US Democratic vice presidential candidate Kamala Harris says she would not trust President Donald Trump’s word about the efficacy of a possible coronavirus vaccine released prior to the November presidential election.
The California senator insisted during an interview with CNN – set to be aired on Sunday -- that she was not confident health officials would get the “last word” on the effectiveness of a vaccine.
“I will say that I would not trust Donald Trump, and it would have to be a credible source of information that talks about the efficacy and the reliability of whatever he's talking about.”
CNN released excerpts of the interview on Saturday, in which Harris underlined that Trump had a track record of suppressing expert opinion about the COVID-19 outbreak and that she worried that might happen again in the case of a prospective vaccine.
“If past is prologue that they will not. They’ll be muzzled, they’ll be suppressed, they will be sidelined because he’s looking at an election coming up in less than 60 days, and he’s grasping for whatever he can get to pretend that he’s been a leader on this issue when he’s not,” she further emphasized. “I will not take his word for it.”
In a written statement, the White House insisted Harris’ suggestion that politics is influencing vaccine approvals “is not only false but is a danger to the American public.”
Her remarks came amid rising concerns that the Trump administration is pressing towards the production of a vaccine before Election Day to boost his reelection chances.
CNN also reported Thursday that the US president has pressured officials to hasten the development of a vaccine to portray the sense that the end of the coronavirus pandemic is near.
This is while the Centers for Disease Control and Prevention (CDC) also asked state governors last week to fast-track applications for building permits for vaccine distribution sites that would be up and running in early November before Election Day.
Polling has shown voters remain doubtful of Trump’s word on a coronavirus vaccine, with only 14 percent in a Politico-Morning Consult survey in August, saying that they’d be more likely to receive a COVID-19 vaccination if the president recommended it.
By comparison, 46 percent said they’d take one on the advice of their family, while 43 percent said they would on the advice of the CDC or Anthony Fauci, the nation’s leading infectious disease expert.
“Too much of the evidence points to the Trump administration pressuring the [Food and Drug Administration] to approve a vaccine by Election Day to boost the President’s re-election campaign,” Senate Minority Leader Charles Schumer (D-NY) also said in a statement last week following a Washington Post report on the issue.

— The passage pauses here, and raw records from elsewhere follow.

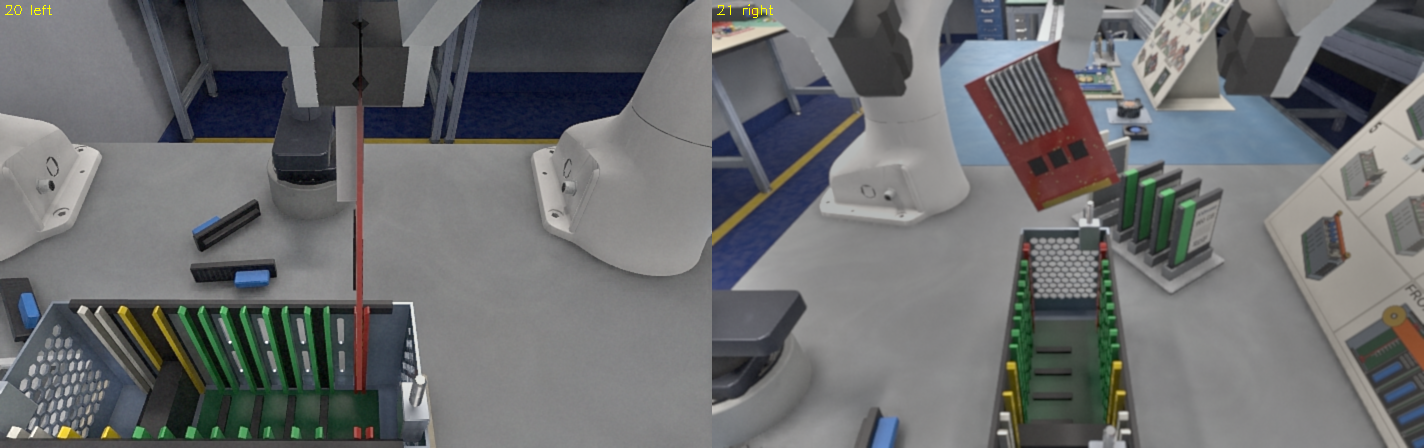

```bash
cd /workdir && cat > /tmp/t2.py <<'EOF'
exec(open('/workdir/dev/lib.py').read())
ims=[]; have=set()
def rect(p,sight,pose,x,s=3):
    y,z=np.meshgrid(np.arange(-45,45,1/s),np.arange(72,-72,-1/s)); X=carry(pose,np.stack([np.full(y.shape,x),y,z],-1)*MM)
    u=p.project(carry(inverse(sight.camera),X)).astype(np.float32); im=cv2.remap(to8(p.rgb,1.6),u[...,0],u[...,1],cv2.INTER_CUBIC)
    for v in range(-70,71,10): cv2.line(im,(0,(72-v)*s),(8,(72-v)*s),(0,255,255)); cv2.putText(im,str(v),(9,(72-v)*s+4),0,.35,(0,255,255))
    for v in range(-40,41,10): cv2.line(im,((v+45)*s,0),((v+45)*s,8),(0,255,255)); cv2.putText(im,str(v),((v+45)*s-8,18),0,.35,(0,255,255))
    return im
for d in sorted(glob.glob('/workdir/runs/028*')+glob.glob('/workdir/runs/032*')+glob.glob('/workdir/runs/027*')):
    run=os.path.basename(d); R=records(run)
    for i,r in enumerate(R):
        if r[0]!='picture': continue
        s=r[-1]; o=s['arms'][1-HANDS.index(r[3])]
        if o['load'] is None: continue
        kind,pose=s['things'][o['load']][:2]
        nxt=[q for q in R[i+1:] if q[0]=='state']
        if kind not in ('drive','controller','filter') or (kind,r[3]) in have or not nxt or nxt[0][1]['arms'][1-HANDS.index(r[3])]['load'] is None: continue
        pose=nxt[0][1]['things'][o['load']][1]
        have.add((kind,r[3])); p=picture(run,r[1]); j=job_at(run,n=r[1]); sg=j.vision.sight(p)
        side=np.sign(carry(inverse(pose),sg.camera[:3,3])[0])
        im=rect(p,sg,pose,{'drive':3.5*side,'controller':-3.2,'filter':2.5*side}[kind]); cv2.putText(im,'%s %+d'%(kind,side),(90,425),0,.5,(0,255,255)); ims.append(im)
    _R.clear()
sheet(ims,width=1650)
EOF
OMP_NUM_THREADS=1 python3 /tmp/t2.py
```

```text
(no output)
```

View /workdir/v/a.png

“All Americans want a safe and effective vaccine as soon as possible, but if these important life and death decisions appear political, it will only undermine Americans’ confidence in a vaccine and prolong the pandemic,” he added.
More than 6.24 million Americans have so far been infected in the coronavirus outbreak, which has also taken over 188.500 lives, according to the latest tally by Johns Hopkins University Medical Center.